The resultant composite, dubbed "mycocrete", takes us one step closer to revolutionizing the construction industry, transitioning to a more sustainable and environmentally conscious future. Harnessing the versatility of knitted molds and the power of mycelium, scientists have been able to create a substance stronger and more adaptable in form than ever before.

"Our ambition is to transform the look, feel, and well-being of architectural spaces using mycelium in combination with biobased materials such as wool, sawdust, and cellulose," said Dr. Jane Scott of Newcastle University, who played a leading role in the research, conducted by the Living Textiles Research Group. Findings from the study were published recently in Frontiers in Bioengineering and Biotechnology.

A 1.8m high, 2m diameter freestanding structure made of the BioKnit mycocrete using knitted formwork. (Image courtesy of the Hub for Biotechnology in the Built Environment.)

“This paper presents significant advances in mycelium biofabrication using permanent knitted textile formwork and a new substrate formulation to dramatically improve the mechanical properties of mycelium-textile biocomposites suitable for large-scale components for use in construction,” the authors wrote. “The paper outlines the biofabrication process, detailing the composition of mycocrete, a viscous mycelium substrate developed for use with permanent knitted formwork, and the injection process required to regulate the filling of slender tubes of fabric with mycocrete. The use of a permanent integrated knitted formwork shows promise as a composite system for use with mycelium to improve mechanical performance and enable complex shapes to be fabricated for lightweight construction.”

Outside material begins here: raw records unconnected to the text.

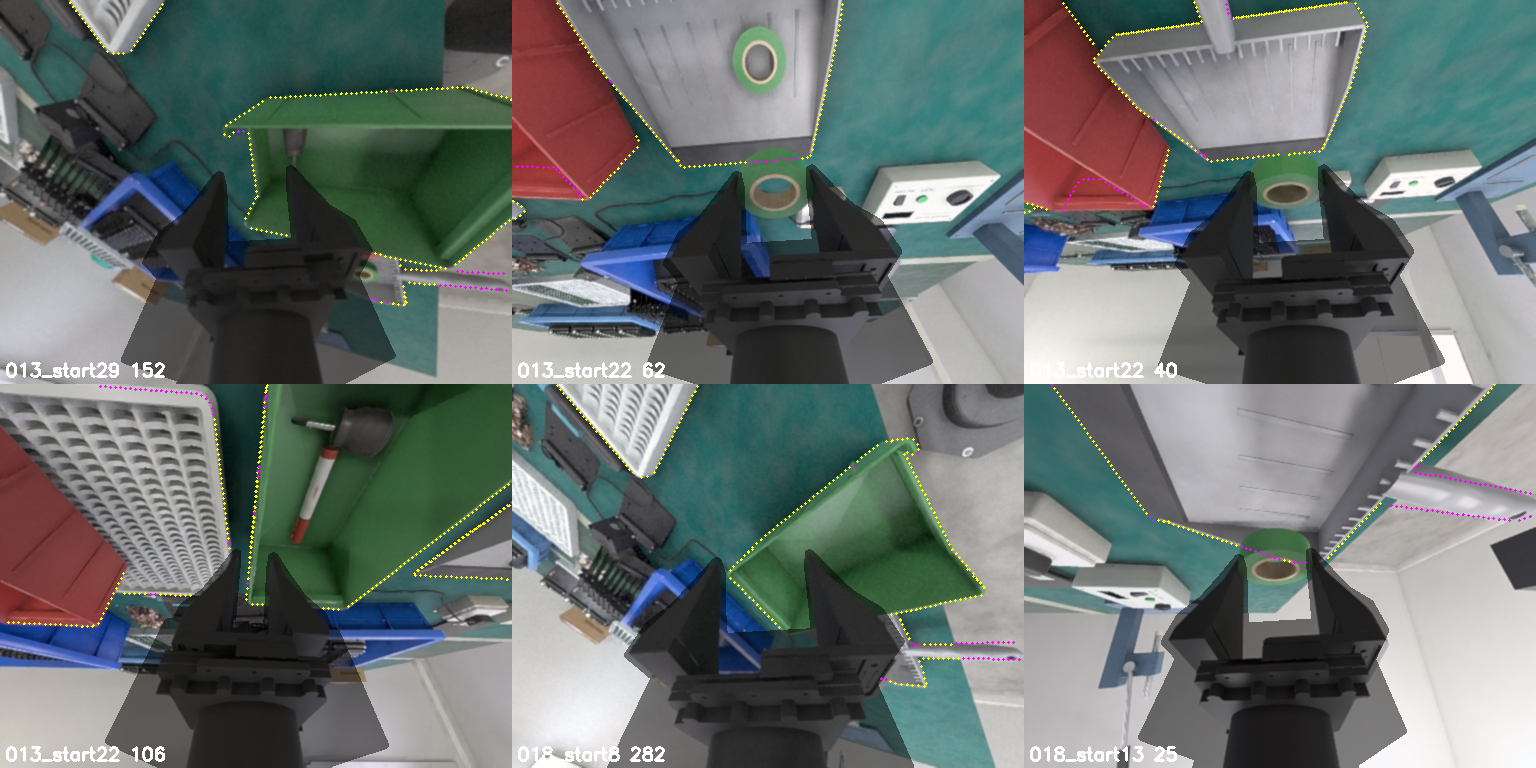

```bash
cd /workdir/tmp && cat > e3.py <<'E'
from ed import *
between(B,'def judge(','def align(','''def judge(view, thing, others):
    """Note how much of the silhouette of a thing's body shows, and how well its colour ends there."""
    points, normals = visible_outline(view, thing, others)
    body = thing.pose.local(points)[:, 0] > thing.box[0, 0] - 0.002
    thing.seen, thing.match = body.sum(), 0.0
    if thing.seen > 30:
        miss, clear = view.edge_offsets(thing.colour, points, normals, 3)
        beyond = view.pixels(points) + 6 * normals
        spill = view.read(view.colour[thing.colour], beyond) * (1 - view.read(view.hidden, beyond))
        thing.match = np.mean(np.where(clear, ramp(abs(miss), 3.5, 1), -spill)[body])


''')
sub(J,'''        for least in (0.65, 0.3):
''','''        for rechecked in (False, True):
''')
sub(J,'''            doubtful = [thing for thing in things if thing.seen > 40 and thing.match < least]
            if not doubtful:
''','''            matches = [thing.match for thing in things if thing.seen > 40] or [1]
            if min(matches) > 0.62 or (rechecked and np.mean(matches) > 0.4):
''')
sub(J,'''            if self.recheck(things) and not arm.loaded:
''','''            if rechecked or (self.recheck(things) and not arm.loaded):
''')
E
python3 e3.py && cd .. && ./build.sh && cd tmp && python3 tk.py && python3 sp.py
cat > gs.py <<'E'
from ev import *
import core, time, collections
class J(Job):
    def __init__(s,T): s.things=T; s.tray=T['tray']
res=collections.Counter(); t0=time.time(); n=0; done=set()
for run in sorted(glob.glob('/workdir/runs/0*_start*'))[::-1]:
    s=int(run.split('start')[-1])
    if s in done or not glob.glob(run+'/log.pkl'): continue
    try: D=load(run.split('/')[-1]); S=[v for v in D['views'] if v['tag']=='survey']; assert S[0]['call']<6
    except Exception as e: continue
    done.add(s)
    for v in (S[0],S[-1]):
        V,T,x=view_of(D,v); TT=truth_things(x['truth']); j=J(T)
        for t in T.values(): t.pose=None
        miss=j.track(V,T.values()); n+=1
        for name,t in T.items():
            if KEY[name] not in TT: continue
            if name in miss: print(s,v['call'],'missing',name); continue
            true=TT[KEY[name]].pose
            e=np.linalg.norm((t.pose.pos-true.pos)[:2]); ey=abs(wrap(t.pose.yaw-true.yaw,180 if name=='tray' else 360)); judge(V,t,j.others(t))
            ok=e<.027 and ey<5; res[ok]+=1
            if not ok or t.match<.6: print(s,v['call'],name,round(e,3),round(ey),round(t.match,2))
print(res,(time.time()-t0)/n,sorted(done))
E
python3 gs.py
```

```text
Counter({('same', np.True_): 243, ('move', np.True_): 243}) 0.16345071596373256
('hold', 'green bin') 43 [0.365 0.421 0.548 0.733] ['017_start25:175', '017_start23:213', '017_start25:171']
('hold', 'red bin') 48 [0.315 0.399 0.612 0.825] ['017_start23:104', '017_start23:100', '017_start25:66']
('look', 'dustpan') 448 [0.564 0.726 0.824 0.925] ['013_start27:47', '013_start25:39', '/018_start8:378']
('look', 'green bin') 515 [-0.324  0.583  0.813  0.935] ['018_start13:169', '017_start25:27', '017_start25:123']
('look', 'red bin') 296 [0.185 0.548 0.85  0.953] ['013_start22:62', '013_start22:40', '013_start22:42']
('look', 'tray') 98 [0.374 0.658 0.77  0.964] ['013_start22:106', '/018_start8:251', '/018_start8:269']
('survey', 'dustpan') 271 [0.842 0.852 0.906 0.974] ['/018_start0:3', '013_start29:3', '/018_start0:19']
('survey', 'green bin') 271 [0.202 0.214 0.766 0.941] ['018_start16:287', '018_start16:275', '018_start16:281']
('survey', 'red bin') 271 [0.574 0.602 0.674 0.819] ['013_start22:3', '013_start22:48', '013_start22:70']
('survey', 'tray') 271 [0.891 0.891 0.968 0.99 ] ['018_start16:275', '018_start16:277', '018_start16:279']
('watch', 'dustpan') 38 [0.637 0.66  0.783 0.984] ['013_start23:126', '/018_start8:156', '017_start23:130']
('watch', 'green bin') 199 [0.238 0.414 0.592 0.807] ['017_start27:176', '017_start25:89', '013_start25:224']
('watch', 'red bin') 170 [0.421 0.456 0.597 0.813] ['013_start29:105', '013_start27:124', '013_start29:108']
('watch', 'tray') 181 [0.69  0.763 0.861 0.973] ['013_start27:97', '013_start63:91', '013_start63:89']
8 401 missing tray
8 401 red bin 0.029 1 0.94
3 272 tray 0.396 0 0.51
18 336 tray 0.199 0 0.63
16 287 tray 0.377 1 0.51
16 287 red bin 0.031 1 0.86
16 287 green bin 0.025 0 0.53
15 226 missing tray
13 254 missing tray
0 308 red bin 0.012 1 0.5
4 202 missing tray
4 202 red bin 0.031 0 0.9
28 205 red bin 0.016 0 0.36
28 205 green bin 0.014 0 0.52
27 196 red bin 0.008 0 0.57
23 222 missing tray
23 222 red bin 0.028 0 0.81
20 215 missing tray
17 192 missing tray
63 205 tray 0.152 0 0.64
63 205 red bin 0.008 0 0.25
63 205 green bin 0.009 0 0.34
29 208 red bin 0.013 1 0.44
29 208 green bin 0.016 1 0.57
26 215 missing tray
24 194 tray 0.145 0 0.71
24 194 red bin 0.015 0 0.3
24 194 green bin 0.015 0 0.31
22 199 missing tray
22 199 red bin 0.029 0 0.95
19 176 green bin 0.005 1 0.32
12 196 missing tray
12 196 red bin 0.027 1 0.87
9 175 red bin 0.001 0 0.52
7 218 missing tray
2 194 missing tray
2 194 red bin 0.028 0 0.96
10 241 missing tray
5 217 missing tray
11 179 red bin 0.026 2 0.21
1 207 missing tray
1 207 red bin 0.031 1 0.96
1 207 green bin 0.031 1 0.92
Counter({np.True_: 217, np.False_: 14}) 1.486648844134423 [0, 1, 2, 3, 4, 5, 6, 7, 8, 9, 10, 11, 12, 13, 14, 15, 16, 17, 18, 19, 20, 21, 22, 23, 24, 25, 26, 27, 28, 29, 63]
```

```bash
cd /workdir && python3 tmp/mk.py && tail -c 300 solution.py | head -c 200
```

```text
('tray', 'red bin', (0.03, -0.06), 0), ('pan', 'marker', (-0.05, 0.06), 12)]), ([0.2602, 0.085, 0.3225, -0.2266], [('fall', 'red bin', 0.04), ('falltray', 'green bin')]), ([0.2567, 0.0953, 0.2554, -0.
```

The synthesis of mycocrete entails an intriguing dance between natural and synthetic elements. Mycelium spores are mixed with sustenance-rich grains and a growth medium, which is then encased within a mold. The mold is then left to foster in a dark, humid, and warm environment. As the mycelium flourishes, it binds the mixture together. The drying process of this densely woven material could provide an eco-friendly alternative to foam, timber, and plastic. However, this process has historically been hindered by the need for oxygen, restricting the size and shape of the molds used.

With their novel approach, Scott and her team surmounted this limitation through the introduction of knitted textiles, an oxygen-permeable alternative to conventional molds, which adapt from flexible to rigid with the growth of the mycelium. “Knitting is an incredibly versatile 3D manufacturing system,” said Scott. “It is lightweight, flexible, and formable. The major advantage of knitting technology compared to other textile processes is the ability to knit 3D structures and forms with no seams and no waste.”

The scientists developed a specialized mixture and an advanced production system to maximize the potential of these knitted molds. Alongside traditional mycelium composite samples, they produced mycocrete samples, a mix of mycelium, paper powder, paper fiber clumps, water, glycerin, and xanthan gum. This mix was carefully infused into the knitted molds with an injection gun, ensuring consistency while maintaining its form.

Following a meticulous drying process, the strength of the mycocrete samples was tested under tension, compression, and flexion. Proving to be a stronger and more robust construction material, the mycocrete outperformed conventional mycelium composites, with the knitted fabric mold offering superior oxygen availability and reduced shrinkage during drying.

Further validating their innovative creation, the team built a complex proof-of-concept dome structure called BioKnit, constructed from a single piece of knitted form, underscoring the potential this has in reimagining architectural possibilities.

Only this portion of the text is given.